For the billions stuck at home during the global effort to flatten the curve, gaming is a welcome escape. But it’s also a bandwidth-heavy one, and Microsoft, Sony and others are working to make sure that millions of people downloading enormous games don’t suck up all the bandwidth. Don’t worry, though, it won’t affect your ping.
A blog post by content delivery network Akamai explained a few things it is doing to help mitigate the tidal wave of traffic that the internet’s infrastructure is experiencing. Although streaming video is of course a major contributor, games are a huge, if more intermittent, burden on the network.
Akamai is “working with leading distributors of software, particularly for the gaming industry, including Microsoft and Sony, to help manage congestion during peak usage periods. This is very important for gaming software downloads, which account for large amounts of internet traffic when an update is released,” the post reads.
Take the new “Call of Duty: Warzone” battle royale game, released last week for free and seeing major engagement. If you didn’t already own the latest CoD title, Warzone was a more than 80-gigabyte download, equivalent to dozens of movies on Netflix . And what’s more, that 80 gigs was likely downloaded at the maximum bandwidth home connections provided; streaming video is limited to a handful of megabits over the duration of the media, nowhere close to saturating your connection.
And Warzone isn’t alone — there are tons of high-profile games being released at a time when many people have nothing to do but sit at home and play games — PC game platform Steam posted a record 20 million concurrent players the other day, and one analysis saw a 400% increase in gaming traffic.

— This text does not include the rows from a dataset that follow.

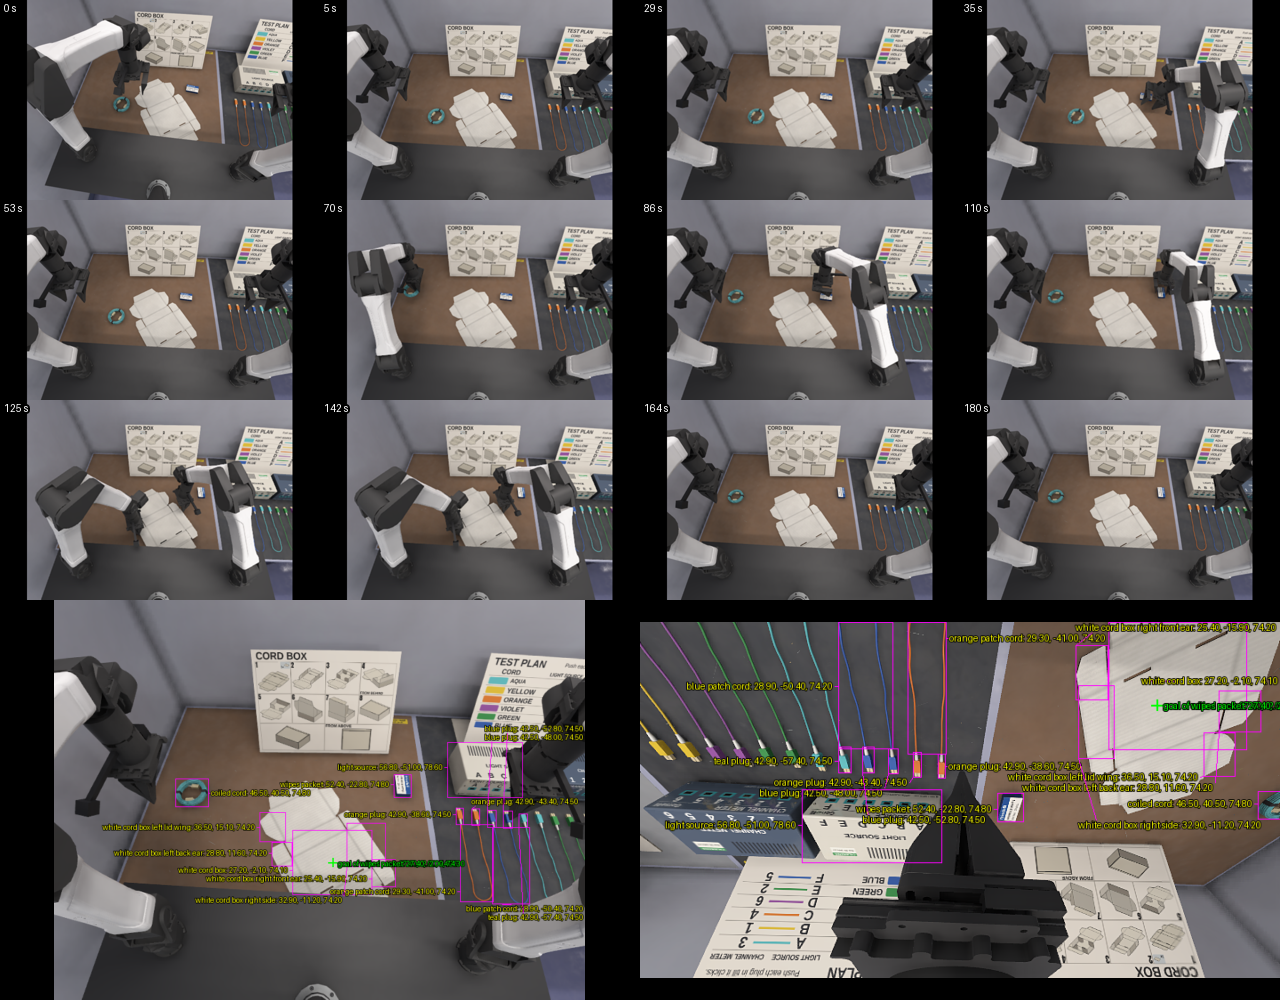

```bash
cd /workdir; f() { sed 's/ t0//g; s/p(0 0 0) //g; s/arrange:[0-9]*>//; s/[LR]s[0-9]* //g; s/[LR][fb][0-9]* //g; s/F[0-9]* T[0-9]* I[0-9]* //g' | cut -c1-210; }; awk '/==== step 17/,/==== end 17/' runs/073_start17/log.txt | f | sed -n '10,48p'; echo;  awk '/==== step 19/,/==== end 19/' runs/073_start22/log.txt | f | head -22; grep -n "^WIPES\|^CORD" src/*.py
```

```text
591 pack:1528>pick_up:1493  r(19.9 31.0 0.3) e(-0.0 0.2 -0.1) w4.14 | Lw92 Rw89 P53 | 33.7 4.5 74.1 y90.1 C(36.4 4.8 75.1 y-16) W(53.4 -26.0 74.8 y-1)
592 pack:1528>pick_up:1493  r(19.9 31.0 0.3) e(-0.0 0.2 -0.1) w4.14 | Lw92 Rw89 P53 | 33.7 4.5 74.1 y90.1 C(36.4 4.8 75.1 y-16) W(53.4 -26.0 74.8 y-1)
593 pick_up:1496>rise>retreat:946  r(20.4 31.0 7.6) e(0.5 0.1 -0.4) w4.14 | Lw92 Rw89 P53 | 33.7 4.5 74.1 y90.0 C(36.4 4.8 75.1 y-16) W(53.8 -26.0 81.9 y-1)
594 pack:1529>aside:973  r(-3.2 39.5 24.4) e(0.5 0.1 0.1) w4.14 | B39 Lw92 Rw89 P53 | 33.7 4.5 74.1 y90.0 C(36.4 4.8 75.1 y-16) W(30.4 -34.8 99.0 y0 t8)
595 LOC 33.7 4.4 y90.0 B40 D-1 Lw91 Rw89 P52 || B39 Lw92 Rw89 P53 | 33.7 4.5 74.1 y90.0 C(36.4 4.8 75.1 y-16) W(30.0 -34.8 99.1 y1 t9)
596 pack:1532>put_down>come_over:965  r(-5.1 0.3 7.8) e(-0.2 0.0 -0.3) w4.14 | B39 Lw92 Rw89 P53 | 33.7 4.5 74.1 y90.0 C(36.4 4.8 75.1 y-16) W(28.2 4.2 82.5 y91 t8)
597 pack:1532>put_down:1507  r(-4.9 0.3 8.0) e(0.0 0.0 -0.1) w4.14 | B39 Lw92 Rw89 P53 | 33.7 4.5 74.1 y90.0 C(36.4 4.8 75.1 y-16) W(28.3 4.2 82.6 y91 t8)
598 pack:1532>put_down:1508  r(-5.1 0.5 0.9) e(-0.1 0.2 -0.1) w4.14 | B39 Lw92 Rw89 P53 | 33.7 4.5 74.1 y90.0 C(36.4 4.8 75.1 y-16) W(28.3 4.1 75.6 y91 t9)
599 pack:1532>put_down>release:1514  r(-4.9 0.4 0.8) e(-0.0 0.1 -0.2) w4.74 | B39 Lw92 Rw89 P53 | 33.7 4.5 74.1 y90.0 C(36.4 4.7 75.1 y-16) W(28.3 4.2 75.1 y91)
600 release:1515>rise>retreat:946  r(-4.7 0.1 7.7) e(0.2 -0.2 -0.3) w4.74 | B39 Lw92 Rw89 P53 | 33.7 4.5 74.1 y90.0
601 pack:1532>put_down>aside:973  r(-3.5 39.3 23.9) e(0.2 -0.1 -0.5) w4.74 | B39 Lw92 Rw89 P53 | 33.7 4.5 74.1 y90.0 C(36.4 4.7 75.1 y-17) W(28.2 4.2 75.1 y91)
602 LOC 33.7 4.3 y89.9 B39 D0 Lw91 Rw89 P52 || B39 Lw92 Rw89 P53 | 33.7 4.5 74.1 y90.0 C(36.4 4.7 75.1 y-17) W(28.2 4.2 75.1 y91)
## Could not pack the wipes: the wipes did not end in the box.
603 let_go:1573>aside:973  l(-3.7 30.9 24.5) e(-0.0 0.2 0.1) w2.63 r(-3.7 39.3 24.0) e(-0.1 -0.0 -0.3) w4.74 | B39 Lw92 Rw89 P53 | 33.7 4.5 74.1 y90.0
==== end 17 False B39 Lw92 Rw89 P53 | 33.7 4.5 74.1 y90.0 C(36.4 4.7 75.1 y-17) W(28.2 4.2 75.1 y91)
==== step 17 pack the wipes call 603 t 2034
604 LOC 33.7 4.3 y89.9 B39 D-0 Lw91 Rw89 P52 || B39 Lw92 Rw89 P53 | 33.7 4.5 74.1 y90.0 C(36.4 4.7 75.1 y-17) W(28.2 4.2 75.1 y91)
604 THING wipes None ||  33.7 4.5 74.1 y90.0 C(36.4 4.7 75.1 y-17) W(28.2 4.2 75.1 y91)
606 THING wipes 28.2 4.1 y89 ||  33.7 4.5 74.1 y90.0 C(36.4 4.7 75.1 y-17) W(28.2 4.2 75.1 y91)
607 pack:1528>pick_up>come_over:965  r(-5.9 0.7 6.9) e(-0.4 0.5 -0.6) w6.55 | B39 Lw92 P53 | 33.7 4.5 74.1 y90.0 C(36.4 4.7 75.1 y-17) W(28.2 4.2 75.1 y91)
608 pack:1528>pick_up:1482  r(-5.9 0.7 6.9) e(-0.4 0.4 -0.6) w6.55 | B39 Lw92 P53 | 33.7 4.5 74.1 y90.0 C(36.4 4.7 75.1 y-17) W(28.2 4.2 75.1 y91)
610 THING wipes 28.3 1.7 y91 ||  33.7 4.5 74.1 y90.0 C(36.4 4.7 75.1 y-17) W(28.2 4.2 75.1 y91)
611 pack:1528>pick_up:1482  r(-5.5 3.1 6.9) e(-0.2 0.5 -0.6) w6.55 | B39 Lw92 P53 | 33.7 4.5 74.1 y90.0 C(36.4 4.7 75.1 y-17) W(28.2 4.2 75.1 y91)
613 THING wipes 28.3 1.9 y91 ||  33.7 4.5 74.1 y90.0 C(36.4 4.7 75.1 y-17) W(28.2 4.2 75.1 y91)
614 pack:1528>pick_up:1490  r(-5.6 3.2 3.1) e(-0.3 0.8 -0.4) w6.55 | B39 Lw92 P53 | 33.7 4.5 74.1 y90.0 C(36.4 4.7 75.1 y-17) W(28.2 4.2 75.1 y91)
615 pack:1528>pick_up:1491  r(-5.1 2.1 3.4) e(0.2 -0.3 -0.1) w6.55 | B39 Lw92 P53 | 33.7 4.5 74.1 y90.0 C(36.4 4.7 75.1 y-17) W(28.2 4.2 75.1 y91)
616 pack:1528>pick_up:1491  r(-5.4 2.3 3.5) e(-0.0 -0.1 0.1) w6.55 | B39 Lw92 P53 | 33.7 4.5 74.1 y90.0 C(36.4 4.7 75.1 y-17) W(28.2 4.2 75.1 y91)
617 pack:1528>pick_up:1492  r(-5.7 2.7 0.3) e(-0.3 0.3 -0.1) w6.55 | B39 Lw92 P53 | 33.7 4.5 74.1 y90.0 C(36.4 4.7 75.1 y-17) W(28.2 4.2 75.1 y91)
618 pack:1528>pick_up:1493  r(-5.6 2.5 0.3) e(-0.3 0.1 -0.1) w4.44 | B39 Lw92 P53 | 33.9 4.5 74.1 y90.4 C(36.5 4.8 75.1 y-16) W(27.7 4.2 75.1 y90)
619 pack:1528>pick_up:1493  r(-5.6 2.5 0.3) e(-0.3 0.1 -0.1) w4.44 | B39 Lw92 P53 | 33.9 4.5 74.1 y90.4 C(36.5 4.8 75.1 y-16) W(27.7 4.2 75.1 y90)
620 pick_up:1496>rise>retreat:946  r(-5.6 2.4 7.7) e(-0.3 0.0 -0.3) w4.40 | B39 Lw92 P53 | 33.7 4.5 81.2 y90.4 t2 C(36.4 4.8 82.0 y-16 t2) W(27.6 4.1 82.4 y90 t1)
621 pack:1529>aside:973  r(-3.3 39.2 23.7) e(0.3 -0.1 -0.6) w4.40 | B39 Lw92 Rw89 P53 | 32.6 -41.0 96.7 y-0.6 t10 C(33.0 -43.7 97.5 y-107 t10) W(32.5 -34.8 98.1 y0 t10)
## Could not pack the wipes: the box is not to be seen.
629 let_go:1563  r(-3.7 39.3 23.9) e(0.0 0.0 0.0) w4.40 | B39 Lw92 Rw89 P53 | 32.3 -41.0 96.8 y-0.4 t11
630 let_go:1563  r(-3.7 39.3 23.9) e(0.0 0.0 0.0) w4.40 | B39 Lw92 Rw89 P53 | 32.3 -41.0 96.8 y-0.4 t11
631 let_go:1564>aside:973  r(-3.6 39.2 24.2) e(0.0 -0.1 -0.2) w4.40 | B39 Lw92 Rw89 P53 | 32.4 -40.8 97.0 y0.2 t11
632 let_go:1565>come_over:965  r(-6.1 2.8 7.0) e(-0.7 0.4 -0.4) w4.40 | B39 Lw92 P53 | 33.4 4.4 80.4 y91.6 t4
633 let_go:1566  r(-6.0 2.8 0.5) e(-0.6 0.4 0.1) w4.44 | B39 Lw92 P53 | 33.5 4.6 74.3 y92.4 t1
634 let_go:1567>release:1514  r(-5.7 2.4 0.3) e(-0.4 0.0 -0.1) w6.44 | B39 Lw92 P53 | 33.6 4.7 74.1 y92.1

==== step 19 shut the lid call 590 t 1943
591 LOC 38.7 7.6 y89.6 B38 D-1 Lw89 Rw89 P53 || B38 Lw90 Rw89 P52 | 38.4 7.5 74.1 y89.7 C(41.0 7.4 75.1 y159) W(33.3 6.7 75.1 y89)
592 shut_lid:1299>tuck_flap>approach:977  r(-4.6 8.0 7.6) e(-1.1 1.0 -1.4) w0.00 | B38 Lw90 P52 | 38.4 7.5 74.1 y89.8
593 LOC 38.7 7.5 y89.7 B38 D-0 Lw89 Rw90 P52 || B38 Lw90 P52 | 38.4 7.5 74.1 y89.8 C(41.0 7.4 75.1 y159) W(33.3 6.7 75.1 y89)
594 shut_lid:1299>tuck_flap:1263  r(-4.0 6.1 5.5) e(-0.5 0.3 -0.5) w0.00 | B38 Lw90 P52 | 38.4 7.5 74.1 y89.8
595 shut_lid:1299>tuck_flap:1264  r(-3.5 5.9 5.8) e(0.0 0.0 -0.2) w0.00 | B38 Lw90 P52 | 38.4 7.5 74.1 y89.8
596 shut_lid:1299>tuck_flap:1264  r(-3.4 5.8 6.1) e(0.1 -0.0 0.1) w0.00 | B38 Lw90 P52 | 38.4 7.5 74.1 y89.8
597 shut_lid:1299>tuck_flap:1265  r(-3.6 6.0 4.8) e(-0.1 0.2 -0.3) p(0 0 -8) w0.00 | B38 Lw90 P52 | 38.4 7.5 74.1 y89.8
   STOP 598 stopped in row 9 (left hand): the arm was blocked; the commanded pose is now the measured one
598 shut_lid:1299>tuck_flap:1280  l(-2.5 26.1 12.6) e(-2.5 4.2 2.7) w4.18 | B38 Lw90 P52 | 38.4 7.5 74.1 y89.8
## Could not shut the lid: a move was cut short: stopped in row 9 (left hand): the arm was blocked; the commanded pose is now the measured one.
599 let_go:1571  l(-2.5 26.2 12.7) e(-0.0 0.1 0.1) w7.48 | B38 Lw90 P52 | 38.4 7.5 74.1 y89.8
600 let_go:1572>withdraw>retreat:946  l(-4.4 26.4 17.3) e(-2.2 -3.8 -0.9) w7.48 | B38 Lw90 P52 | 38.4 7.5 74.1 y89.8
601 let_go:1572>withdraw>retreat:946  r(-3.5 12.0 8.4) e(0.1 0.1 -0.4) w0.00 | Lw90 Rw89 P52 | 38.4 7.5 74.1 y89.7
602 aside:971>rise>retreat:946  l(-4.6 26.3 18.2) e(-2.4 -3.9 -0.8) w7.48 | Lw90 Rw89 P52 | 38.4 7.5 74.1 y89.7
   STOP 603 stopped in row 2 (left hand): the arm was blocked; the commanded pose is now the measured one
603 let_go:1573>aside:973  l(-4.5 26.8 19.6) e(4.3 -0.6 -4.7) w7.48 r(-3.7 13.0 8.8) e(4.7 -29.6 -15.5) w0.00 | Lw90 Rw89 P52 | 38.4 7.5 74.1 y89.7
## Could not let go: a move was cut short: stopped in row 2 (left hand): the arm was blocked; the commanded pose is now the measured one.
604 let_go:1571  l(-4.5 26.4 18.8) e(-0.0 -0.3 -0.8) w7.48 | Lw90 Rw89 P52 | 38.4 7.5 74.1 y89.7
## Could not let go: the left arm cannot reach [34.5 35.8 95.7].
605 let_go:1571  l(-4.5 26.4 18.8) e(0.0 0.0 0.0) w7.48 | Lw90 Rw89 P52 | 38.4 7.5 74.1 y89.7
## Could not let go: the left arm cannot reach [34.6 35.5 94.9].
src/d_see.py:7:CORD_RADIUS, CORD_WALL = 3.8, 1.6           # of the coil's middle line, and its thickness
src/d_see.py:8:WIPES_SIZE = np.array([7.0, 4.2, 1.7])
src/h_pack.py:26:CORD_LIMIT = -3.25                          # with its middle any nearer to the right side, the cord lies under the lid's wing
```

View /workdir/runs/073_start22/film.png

So gaming is bigger than ever, while games are bigger than ever themselves.
As a result, gaming downloads will be throttled for the foreseeable future, at least in some markets. “Players may experience somewhat slower or delayed game downloads,” wrote Sony Interactive Entertainment CEO Jim Ryan in a brief blog post. I’ve asked Microsoft, Nintendo and Valve for comment on their approach as well.
It’s important to note that this should not apply to the rest of the gaming experience. Unlike downloading games, playing games is a remarkably low-bandwidth task — it’s important for packets to be traded quickly so players are in sync, but there aren’t a lot of them compared with even a low-resolution streaming video.
The best thing to do is to set your games to be downloaded overnight, as local infrastructure will be less taxed while everyone in your region is asleep. If you have downloads or updates coming during the day, don’t be surprised if they take longer than usual or are queued elsewhere.